Seth Swirsky: Songs From The Green Couch (2022)

Here's another fantastic 2022 release that quietly slipped out, but I came across on a recent trowl through Bandcamp.

I originally discovered L.A. musician Seth Swirsky as one half of retro-power-pop act The Red Button (who I'd been turned on to because his partner in that act happened to have gone to my high school). Songs From The Green Couch is his fourth solo LP, and his solo work continues to place him among fine acts like Wondermints and Linus of Hollywood, bands who mine the strain of 60s pop rooted in Pet Sounds and Sgt. Pepper, sprouted into light psyche and sunshine pop reminiscent of the Zombies' Odessey & Oracle and the Millennium's Begin.
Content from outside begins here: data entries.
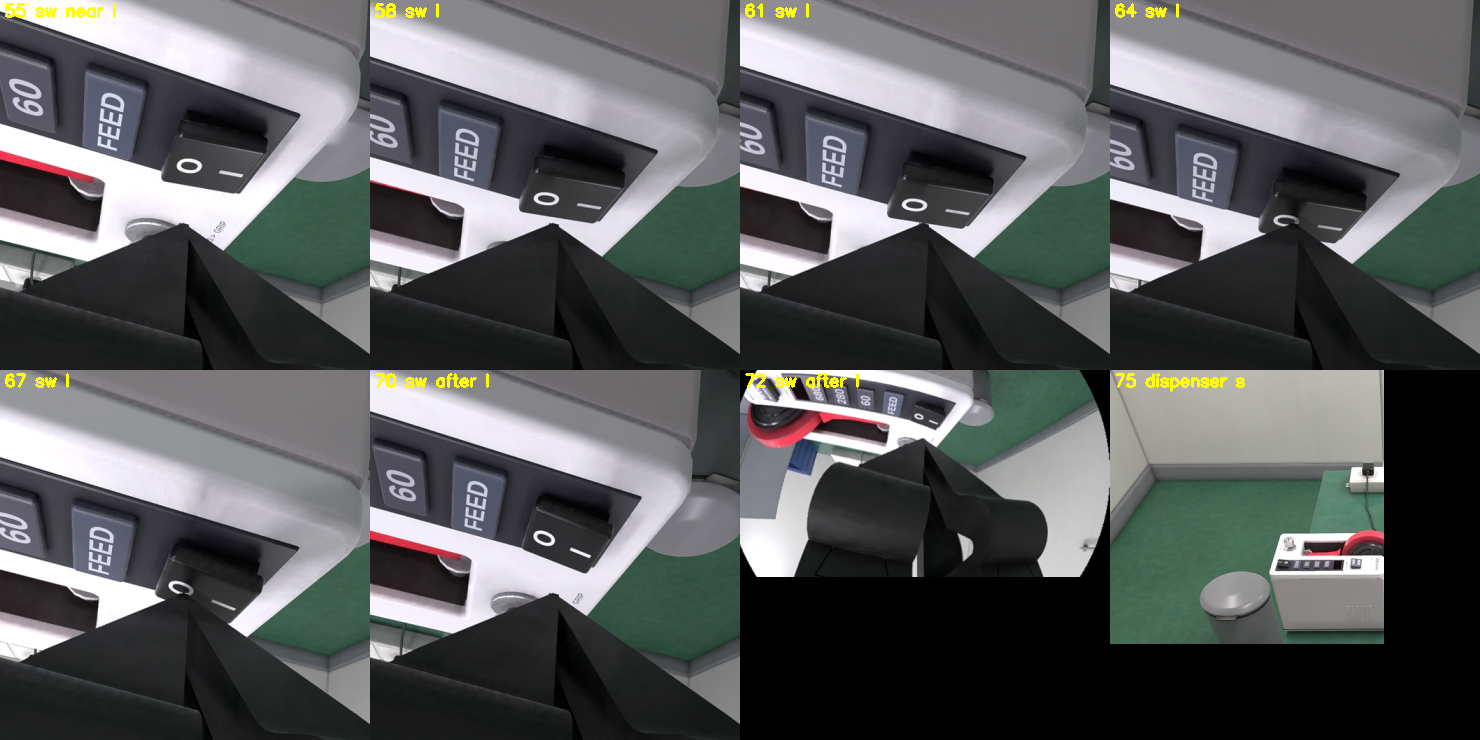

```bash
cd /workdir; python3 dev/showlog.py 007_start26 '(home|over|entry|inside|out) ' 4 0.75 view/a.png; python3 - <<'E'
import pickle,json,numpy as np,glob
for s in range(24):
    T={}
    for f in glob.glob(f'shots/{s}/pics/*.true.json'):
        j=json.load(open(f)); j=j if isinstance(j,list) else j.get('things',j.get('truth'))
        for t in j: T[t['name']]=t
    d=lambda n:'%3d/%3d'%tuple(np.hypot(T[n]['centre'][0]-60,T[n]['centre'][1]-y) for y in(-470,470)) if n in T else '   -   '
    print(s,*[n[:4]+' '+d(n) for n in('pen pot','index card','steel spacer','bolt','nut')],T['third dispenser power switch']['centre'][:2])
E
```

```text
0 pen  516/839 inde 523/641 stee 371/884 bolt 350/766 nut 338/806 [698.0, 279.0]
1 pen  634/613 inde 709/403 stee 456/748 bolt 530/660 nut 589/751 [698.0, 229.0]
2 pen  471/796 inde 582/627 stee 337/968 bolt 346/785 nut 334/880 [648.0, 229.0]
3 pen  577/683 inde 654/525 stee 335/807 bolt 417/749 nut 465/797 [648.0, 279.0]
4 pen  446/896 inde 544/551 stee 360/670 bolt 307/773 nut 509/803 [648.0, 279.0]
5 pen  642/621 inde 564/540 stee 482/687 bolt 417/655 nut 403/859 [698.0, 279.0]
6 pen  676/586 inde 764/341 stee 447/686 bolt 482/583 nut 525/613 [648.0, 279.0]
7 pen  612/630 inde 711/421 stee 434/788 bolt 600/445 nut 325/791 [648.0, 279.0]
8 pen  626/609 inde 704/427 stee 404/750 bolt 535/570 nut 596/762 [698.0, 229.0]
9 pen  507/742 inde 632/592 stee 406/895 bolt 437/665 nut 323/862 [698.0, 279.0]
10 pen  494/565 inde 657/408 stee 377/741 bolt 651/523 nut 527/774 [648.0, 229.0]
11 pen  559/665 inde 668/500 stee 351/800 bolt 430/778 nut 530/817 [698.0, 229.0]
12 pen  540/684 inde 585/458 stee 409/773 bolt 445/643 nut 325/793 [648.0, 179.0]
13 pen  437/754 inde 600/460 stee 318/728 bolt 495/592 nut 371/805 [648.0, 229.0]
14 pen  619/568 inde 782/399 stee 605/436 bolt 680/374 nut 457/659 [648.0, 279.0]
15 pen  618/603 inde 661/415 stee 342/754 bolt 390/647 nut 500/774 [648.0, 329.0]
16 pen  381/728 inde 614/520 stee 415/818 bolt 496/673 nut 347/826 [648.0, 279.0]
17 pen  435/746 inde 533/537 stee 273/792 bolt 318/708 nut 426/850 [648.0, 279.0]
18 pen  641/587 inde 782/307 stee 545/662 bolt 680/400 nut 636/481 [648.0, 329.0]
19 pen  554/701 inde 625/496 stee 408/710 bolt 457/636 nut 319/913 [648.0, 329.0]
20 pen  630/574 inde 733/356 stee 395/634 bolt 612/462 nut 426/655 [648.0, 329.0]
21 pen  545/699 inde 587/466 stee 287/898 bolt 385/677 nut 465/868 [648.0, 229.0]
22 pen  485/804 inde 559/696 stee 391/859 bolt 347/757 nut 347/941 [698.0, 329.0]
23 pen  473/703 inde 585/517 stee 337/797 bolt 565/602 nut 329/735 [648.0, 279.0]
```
So all that name-checking should let you know what's in store here. Swirsky conjures some surprisingly sophisticated baroque pop: Opener "Sunny Day" is a dense, complex suite with shades of the Moody Blues, and "Dead" is similarly intricate, a bit more Lennon-esque. Other tunes, like "I Don't Wanna Lose You" are more straightforward power pop that remind me of his Red Button work. But the album overall seems less built around stand-alone pop tracks, instead building a cohesive whole, an album you want to take in in a single sitting as it traverses various strains of 60s-infused gentle pop.

(Swirsky is also an example of an artist where I need to separate the music from the persona; he used to be active on Twitter, with some egregious right wing bile that seemed at stark odds with the good-natured sunshine of his artistry; but I think he's since quieted down, at least publicly.)

You can buy this (and his earlier albums) on Bandcamp.